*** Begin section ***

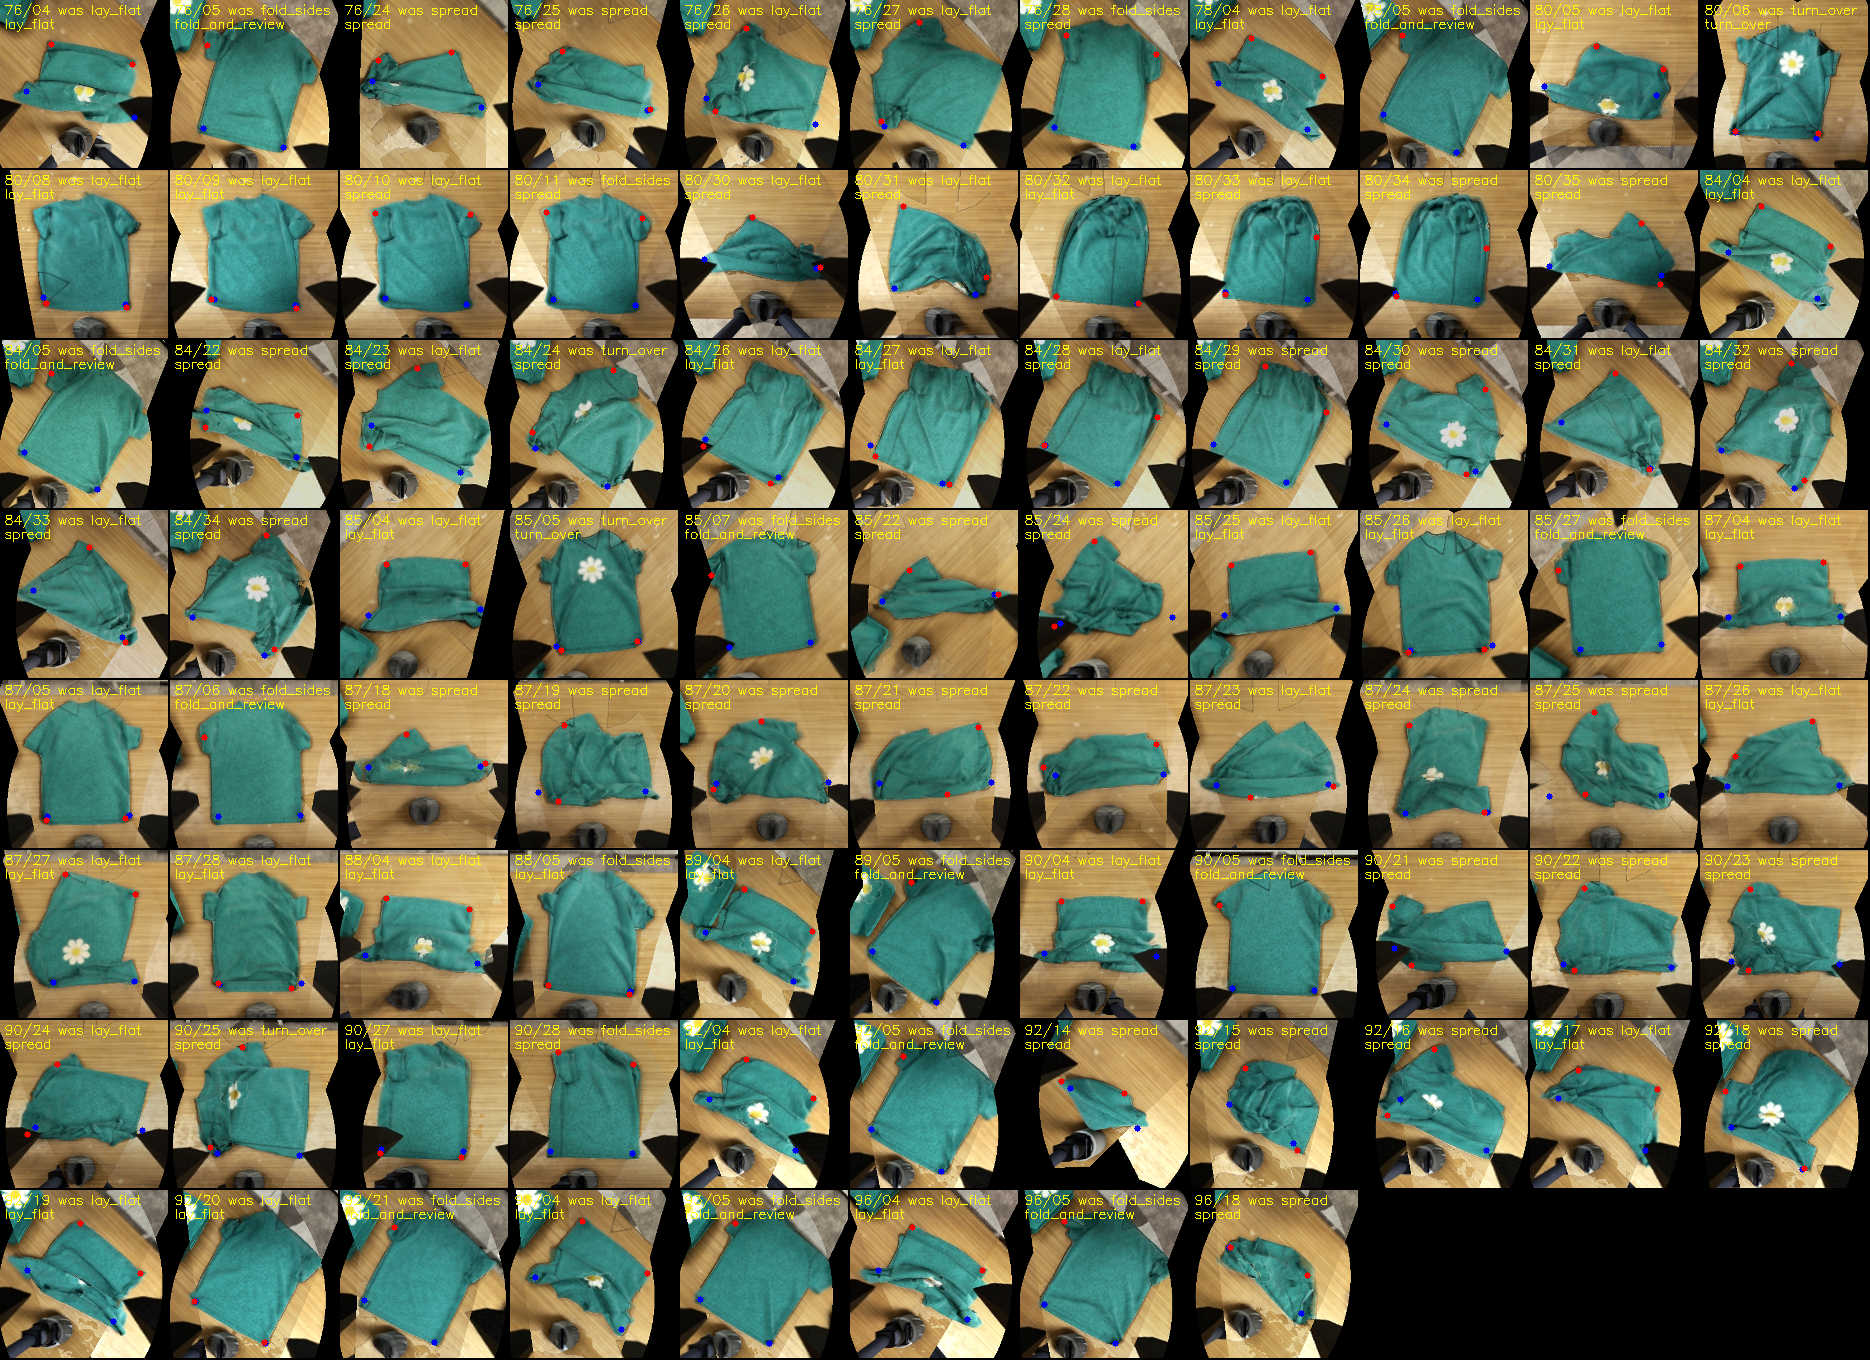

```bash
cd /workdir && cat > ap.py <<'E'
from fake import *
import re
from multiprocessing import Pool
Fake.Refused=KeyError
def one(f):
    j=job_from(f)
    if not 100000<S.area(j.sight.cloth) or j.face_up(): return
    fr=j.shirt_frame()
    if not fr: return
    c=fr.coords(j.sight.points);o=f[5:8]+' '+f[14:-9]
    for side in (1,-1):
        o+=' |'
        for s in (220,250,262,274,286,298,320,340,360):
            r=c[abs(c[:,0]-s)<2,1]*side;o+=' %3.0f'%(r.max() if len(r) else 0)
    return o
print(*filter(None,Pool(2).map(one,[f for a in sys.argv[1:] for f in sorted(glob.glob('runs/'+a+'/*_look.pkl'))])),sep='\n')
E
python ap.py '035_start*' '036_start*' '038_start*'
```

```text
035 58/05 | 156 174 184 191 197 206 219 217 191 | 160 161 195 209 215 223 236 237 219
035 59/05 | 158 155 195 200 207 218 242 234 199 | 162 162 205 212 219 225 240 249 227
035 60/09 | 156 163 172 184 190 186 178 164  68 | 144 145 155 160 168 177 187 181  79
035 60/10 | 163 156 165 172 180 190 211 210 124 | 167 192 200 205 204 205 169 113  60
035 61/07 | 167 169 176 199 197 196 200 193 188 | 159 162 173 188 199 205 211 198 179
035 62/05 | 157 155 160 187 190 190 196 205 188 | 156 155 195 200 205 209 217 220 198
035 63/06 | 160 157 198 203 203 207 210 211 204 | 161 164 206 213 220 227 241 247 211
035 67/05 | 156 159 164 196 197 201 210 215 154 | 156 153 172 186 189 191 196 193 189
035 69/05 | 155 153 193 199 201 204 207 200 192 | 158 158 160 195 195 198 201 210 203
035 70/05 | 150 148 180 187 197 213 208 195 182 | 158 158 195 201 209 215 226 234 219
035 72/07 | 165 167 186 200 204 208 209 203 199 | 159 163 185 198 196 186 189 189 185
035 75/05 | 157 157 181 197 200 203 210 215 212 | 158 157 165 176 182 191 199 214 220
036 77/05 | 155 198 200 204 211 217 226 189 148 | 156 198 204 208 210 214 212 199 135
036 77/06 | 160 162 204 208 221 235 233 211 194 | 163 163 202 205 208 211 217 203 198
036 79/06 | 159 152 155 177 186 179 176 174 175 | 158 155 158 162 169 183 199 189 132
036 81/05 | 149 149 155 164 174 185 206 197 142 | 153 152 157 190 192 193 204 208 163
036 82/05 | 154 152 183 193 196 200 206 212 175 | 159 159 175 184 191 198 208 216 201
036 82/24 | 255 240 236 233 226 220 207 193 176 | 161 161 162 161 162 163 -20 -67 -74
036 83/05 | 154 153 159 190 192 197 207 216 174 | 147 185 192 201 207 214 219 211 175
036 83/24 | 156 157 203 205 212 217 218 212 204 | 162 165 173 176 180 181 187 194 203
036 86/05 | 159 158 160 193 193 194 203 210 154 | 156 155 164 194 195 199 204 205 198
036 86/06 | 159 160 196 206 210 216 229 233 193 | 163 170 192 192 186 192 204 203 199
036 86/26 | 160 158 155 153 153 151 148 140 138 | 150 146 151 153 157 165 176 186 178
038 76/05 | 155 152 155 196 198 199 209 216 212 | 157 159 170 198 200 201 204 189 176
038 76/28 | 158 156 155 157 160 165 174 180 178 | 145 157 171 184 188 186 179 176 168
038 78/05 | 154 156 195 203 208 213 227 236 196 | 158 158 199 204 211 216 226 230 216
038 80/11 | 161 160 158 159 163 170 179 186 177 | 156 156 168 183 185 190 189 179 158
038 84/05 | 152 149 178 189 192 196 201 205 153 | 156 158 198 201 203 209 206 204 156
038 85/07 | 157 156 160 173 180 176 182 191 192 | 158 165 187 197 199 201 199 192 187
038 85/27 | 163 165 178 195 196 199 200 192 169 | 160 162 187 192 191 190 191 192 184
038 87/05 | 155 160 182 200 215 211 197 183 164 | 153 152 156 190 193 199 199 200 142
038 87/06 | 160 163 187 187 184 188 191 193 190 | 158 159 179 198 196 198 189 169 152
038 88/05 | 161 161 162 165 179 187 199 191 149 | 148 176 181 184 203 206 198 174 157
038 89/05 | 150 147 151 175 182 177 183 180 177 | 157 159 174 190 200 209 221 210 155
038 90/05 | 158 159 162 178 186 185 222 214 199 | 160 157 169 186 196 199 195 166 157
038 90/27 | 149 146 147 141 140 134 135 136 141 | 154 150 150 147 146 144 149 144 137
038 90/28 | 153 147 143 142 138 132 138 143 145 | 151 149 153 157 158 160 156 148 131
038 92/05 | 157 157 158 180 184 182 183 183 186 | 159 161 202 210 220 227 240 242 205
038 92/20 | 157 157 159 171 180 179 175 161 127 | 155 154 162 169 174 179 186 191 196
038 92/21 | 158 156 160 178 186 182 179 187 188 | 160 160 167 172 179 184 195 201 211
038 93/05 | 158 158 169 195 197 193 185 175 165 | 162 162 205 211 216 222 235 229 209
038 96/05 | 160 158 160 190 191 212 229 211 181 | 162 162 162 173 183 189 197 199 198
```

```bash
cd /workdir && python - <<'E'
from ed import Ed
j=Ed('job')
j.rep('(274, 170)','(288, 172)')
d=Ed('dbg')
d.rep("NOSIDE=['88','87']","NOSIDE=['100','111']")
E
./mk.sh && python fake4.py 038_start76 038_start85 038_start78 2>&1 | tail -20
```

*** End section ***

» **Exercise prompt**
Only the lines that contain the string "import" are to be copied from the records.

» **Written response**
from fake import *
import re
from multiprocessing import Pool
from ed import Ed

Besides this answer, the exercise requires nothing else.